Solar PV systems are made up of several panels, with each panel generating around 355W of energy in strong sunlight. Typical systems contain around 10 panels and generate direct current (DC) electricity. Because the electricity used for household appliances is alternating current (AC), an inverter is installed along with the system to convert DC electricity to AC. This electricity can be used throughout your home, or exported to the grid.

Space is a key consideration. The average system size is around 3.5kWp and this will typically take up around 20m2 roof area.

An unshaded, South facing roof is ideal for maximum electrical output. East or West facing roofs could still be considered, but North facing roofs are not recommended. A system facing East or West will yield around 15-20% less energy than one facing directly South.

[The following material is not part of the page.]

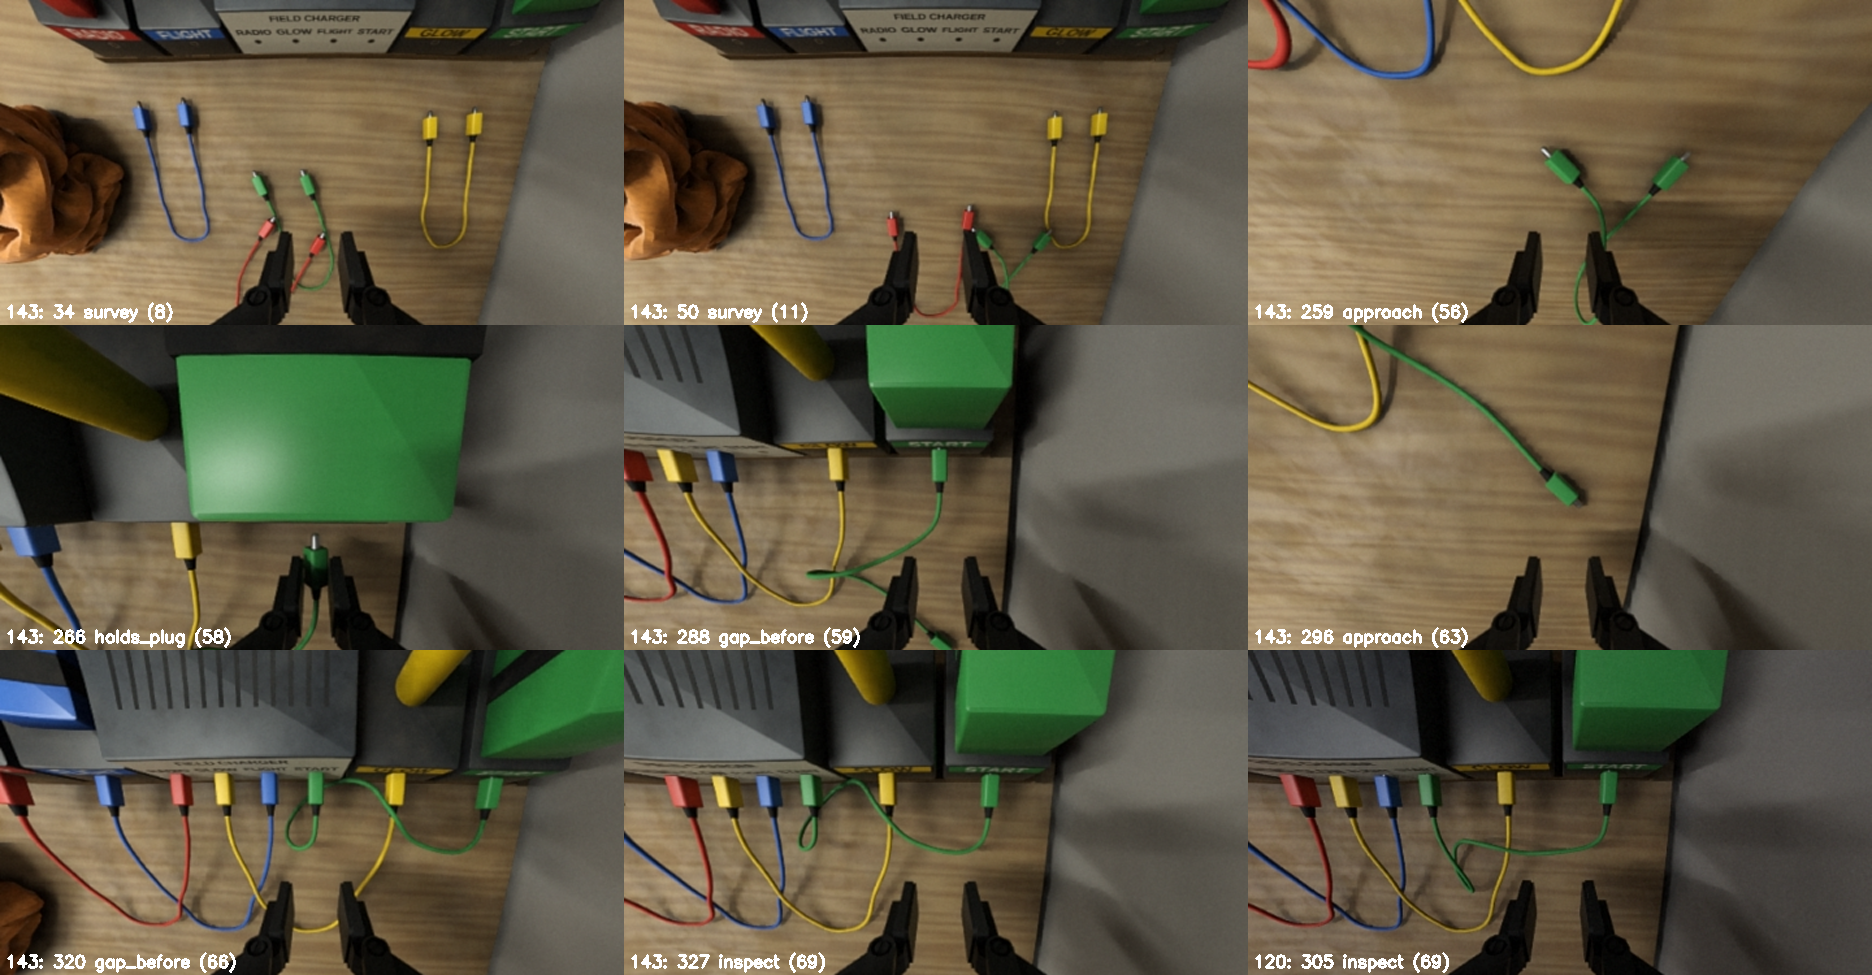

Any nearby buildings, trees or chimneys could shade your roof and have a negative impact on the performance of your system.

Finding an unshaded spot is best, however sometimes shading is unavoidable. Some solar PV systems can minimise the impact of shading using ‘optimisers’. If you don’t have shading, the use of optimisers is not necessary or beneficial, other than the increased monitoring opportunities they offer – they won’t generate more energy.

Solar PV panels are considered ‘permitted developments’ and often don’t require planning permission. However, exceptions apply and it’s best to check with your local planning office for guidance. If you live in a listed building, conservation area or national park, additional restrictions may apply.

If you’re planning to install a solar PV system in your home, you must register it with your Distribution Network Operator (DNO). The DNO is the company responsible for bringing electricity to your home. Usually, your installer will register the device for you.

The UK Government has advice on how to register your new energy device in England, Scotland and Wales.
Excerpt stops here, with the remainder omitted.